The right kind of care
Workshop tackles low wages, shortages in child care
Forty-three percent of child-care workers in the Four Corners are eligible for public subsidies. Which means the people responsible for the care and education of the youngest members of the community need food stamps, TANF (Temporary Assistance for Needy Families) or other welfare programs just to get by.
“That’s concerning ... and I’m hoping it’ll be a bit of an eye-opener,” Heather Hawk, executive director for the Early Childhood Council of La Plata County, said.
Child-care providers and early childhood education professionals, who care for infants, toddlers and preschool-aged children, work in one of the lowest-paying industries, yet they provide what many deem a critical service.
“I want everyone to understand what a real crisis it is,” Libby Culver, Early Childhood Education Program Supervisor for the 9-R School District, explained.

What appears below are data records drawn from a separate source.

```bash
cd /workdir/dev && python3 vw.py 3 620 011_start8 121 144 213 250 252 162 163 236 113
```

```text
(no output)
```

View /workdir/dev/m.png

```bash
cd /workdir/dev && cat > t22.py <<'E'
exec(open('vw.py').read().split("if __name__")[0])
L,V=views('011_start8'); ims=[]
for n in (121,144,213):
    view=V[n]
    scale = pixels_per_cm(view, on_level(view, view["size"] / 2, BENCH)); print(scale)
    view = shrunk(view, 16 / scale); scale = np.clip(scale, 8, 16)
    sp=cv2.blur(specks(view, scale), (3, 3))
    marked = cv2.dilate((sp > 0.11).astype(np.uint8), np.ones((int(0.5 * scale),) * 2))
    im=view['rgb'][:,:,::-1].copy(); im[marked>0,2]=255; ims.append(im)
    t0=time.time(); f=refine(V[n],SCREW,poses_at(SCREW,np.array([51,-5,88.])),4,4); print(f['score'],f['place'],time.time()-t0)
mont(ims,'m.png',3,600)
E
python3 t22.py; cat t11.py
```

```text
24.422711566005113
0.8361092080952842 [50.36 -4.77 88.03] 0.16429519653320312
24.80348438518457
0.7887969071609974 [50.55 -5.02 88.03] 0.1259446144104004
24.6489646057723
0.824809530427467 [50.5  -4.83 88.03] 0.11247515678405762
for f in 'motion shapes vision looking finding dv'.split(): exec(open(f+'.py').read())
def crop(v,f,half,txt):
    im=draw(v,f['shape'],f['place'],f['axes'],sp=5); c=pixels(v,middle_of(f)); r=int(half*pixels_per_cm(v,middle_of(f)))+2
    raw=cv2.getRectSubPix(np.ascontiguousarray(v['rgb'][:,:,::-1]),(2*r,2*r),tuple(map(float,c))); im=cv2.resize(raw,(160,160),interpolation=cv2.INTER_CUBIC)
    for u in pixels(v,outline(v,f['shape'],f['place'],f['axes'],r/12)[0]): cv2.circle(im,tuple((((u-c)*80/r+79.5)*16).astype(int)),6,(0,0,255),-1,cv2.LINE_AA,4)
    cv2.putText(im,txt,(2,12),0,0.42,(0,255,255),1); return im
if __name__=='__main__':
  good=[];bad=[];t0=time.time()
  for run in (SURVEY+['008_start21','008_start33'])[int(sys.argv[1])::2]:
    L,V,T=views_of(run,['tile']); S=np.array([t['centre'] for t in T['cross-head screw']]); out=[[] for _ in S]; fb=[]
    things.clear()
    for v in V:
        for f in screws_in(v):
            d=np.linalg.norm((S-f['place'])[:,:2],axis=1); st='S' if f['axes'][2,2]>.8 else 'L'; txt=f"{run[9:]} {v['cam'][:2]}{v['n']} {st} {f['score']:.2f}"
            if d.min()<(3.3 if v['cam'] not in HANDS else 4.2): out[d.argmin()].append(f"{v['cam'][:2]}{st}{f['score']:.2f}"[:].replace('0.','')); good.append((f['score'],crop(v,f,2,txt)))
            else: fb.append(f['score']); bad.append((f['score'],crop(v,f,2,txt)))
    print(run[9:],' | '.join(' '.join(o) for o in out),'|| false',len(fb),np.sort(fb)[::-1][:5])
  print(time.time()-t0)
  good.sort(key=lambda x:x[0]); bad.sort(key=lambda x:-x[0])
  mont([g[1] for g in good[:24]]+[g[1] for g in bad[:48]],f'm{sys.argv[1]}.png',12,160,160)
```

And, she’s not the only one calling it a crisis. Becca Trefry, a mother of two and executive director for the Durango Early Learning Center, said the problem is much worse today than when she started in the industry 14 years ago.
Child-care centers, like DELC, want to pay their workers more. That’s not the problem. In fact, DELC recently crossed the threshold and is now recognized as a living wage employer by La Plata County Thrive! Living Wage Coalition – but, just barely, according to Trefry. “It was definitely a numbers game,” she said.
Riverhouse Children’s Center, another child-care provider in Durango, is an aspiring living wage employer and working with Thrive! to make it happen. The challenge for both of these nonprofit organizations – which must adhere to strict state and federal regulations – is there are few ways to cut costs. The only way to raise wages is to raise tuition.
This simply passes the cost to families who are often already struggling to pay for child care, which is something DELC and Riverhouse are reluctant to do.
“We don’t want to roll those costs over (to the families),” Darla Malouff, executive director of Riverhouse, said.
In an effort to try and tackle the issue Thrive! has organized a day-long workshop from 8:30 a.m.-4:30 p.m. Fri., Oct. 6, at the Durango Public Library. The event seeks to bring child-care professionals, providers and parents together with business leaders, economists and other community leaders. The idea is for everyone to share stories, statistics and information from different viewpoints, then discuss possible strategies and next steps.
Thrive! Director Maureen Maliszewski said the problem can’t be solved just by people who work in early child care. Everyone in the community needs to come together to find solutions.
Care for a cost
Many factors contribute to the high cost of child care – state and federal regulations, certifications, training requirements, high employee turnover, background checks and more. Some of these costs are absorbed by the facilities, others by the employees and some by the community.
The median income in La Plata County is about $60,000 a year; the average salary for a child-care provider, however, is just $29,000.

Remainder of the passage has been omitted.